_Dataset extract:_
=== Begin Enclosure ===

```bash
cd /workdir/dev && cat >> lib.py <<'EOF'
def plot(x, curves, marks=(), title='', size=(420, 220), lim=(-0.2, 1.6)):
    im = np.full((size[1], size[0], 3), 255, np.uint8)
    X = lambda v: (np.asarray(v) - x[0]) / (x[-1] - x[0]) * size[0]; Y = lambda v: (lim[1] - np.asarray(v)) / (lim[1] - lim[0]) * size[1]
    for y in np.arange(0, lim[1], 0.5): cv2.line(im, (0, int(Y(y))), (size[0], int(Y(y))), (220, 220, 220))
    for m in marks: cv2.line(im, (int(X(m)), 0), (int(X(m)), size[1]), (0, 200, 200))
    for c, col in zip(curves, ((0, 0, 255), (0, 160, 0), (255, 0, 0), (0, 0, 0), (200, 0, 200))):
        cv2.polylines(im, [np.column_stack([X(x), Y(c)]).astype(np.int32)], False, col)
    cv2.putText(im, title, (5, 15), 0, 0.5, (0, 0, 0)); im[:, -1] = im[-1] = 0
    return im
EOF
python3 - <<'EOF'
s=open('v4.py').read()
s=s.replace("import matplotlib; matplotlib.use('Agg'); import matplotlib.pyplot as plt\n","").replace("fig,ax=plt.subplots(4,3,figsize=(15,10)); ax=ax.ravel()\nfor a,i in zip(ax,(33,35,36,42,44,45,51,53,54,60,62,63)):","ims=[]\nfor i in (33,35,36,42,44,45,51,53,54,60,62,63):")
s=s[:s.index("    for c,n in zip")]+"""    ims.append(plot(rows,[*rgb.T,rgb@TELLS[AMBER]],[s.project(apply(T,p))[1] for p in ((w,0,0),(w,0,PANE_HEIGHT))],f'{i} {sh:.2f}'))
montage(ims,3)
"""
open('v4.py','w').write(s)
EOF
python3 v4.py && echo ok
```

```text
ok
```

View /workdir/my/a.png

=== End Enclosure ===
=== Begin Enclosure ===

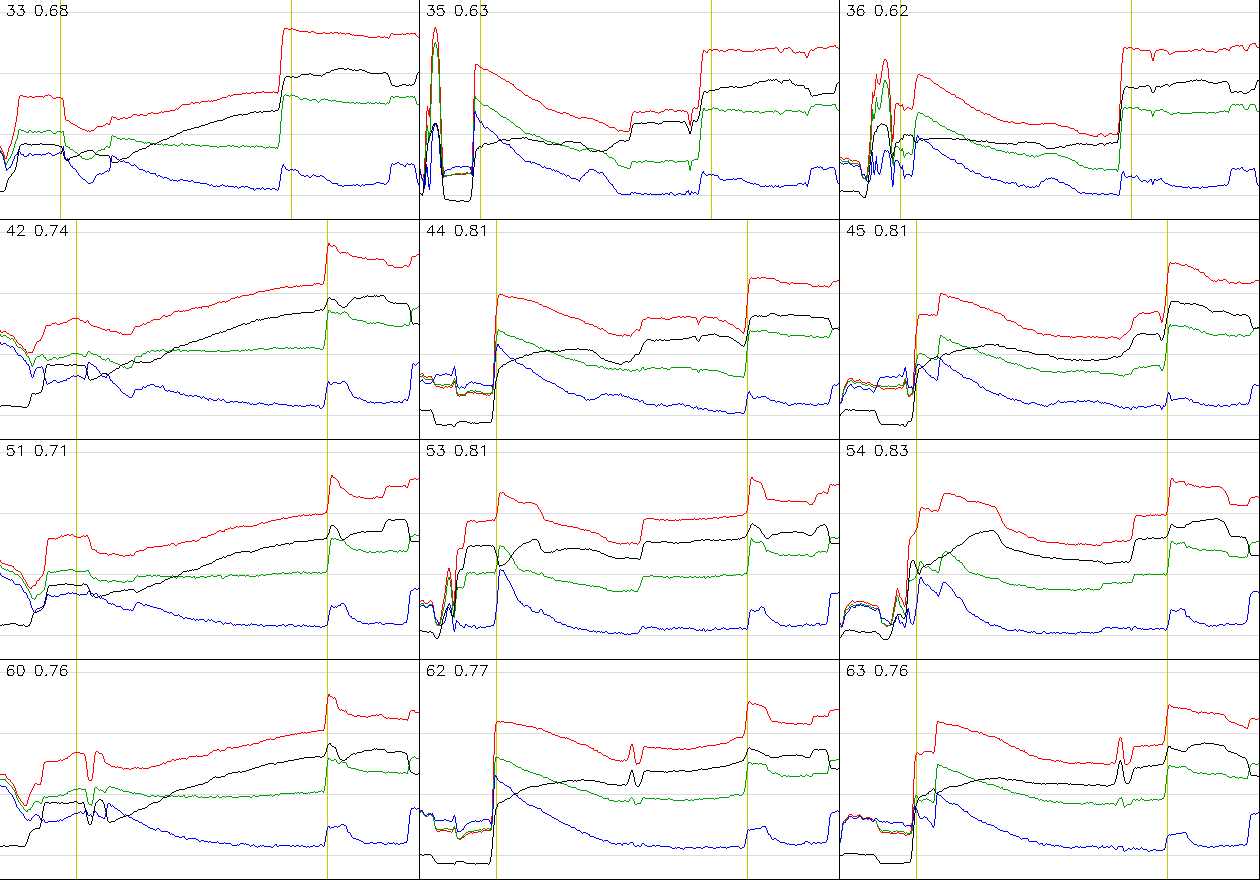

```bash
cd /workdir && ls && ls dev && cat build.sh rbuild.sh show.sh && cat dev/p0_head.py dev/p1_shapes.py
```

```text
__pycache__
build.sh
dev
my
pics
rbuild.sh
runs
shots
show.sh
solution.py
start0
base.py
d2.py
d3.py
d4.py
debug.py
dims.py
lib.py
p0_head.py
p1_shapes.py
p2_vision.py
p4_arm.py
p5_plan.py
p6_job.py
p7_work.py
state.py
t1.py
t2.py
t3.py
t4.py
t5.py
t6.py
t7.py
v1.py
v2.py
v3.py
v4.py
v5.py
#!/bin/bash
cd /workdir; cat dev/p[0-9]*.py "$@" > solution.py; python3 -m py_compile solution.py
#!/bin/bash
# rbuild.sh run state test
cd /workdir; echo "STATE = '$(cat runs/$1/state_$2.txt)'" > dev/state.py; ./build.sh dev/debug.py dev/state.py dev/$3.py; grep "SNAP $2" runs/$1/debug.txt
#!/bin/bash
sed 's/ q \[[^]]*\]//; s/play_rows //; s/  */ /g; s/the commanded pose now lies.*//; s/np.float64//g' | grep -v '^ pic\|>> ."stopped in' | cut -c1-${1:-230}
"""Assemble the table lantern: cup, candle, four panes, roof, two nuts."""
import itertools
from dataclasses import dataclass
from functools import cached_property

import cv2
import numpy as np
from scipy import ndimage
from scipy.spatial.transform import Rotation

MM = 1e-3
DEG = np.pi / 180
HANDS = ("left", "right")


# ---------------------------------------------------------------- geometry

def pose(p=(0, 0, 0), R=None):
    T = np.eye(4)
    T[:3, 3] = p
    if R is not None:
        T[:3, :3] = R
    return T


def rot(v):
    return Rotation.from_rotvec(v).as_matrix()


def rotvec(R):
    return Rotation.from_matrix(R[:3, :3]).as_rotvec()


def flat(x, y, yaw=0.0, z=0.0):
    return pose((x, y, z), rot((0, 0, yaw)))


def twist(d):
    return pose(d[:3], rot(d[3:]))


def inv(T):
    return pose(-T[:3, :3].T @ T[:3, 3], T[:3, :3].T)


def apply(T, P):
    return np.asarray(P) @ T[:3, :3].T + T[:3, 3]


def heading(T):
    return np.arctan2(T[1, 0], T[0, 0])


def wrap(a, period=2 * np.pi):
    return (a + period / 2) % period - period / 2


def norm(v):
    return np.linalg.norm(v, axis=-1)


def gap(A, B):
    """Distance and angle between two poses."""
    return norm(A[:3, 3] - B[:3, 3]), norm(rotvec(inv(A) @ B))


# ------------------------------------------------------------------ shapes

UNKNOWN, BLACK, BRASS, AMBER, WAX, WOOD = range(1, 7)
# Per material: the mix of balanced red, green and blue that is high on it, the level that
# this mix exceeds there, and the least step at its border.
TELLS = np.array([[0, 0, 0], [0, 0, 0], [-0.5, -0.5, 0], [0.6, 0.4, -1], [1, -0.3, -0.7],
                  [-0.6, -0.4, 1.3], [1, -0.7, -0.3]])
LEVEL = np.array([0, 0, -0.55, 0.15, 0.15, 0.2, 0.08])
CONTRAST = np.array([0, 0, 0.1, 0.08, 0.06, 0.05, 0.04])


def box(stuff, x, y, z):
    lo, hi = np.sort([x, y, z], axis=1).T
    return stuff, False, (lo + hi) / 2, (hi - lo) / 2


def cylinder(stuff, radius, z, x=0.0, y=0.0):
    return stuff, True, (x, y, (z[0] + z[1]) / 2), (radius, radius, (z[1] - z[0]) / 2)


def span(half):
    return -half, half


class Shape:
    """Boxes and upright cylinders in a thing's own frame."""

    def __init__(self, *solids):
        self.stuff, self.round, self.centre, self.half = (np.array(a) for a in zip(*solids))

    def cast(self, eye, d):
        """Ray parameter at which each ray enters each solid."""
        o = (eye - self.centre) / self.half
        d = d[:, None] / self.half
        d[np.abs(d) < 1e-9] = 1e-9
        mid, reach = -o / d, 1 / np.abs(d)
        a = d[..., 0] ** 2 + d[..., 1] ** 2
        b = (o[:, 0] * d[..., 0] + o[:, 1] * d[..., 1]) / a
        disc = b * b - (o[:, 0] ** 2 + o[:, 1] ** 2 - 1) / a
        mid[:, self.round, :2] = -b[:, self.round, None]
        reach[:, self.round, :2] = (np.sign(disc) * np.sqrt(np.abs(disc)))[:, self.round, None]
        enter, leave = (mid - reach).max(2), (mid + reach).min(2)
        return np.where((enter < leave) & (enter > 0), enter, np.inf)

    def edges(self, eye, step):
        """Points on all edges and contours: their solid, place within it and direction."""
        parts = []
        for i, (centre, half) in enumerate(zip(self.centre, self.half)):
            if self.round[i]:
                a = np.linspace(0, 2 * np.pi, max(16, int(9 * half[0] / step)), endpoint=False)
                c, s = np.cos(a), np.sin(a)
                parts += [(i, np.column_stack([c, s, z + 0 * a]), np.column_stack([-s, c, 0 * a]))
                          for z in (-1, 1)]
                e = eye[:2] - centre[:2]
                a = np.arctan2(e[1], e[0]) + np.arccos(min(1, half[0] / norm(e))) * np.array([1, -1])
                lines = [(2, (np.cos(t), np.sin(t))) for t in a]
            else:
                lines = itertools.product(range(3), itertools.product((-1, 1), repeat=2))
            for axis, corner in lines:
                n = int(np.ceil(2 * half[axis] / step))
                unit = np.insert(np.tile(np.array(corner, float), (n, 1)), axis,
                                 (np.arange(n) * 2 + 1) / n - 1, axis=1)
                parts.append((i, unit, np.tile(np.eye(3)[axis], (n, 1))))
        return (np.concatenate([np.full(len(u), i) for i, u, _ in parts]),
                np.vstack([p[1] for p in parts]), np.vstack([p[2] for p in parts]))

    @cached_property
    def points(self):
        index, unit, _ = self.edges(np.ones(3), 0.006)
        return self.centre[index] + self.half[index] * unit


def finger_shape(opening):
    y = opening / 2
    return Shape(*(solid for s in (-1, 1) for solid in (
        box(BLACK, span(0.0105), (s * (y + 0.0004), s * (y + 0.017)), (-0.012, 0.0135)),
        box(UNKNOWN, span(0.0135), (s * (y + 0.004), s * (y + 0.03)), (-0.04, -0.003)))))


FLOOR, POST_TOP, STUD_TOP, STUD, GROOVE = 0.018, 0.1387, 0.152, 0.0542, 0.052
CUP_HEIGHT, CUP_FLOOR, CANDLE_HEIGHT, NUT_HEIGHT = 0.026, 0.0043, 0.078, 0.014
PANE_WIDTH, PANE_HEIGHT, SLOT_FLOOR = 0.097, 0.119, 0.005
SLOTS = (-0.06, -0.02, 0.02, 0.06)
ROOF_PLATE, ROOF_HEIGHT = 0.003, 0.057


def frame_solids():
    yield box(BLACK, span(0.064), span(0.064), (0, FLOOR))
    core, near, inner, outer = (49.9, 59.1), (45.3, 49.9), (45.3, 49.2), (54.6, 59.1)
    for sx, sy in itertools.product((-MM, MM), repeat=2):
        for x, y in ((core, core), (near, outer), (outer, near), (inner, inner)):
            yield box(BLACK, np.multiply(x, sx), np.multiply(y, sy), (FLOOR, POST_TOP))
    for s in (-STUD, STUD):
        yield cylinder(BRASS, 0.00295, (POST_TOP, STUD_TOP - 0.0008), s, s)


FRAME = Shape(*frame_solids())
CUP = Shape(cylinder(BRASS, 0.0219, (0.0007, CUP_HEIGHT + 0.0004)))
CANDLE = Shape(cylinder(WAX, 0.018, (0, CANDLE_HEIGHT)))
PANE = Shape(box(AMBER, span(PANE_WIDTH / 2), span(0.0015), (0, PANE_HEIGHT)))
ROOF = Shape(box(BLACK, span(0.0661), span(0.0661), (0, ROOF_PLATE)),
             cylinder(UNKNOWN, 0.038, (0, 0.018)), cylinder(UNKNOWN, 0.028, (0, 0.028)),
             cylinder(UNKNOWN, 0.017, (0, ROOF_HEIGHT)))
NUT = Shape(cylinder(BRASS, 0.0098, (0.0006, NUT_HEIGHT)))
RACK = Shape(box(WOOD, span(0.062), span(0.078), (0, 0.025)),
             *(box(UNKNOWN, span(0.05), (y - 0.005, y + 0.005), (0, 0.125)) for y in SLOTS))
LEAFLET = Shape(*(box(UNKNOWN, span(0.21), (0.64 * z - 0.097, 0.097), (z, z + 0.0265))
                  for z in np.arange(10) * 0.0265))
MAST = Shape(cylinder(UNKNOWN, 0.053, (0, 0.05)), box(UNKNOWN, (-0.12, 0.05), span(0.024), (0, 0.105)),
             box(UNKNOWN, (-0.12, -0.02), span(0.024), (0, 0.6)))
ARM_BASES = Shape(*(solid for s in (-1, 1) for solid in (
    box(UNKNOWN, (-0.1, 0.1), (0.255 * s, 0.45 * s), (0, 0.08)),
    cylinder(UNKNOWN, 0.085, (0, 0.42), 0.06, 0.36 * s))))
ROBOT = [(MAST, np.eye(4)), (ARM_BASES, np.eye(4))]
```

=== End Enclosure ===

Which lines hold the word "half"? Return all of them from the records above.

def span(half):
    return -half, half
        self.stuff, self.round, self.centre, self.half = (np.array(a) for a in zip(*solids))
        o = (eye - self.centre) / self.half
        d = d[:, None] / self.half
        for i, (centre, half) in enumerate(zip(self.centre, self.half)):
                a = np.linspace(0, 2 * np.pi, max(16, int(9 * half[0] / step)), endpoint=False)
                a = np.arctan2(e[1], e[0]) + np.arccos(min(1, half[0] / norm(e))) * np.array([1, -1])
                n = int(np.ceil(2 * half[axis] / step))
        return self.centre[index] + self.half[index] * unit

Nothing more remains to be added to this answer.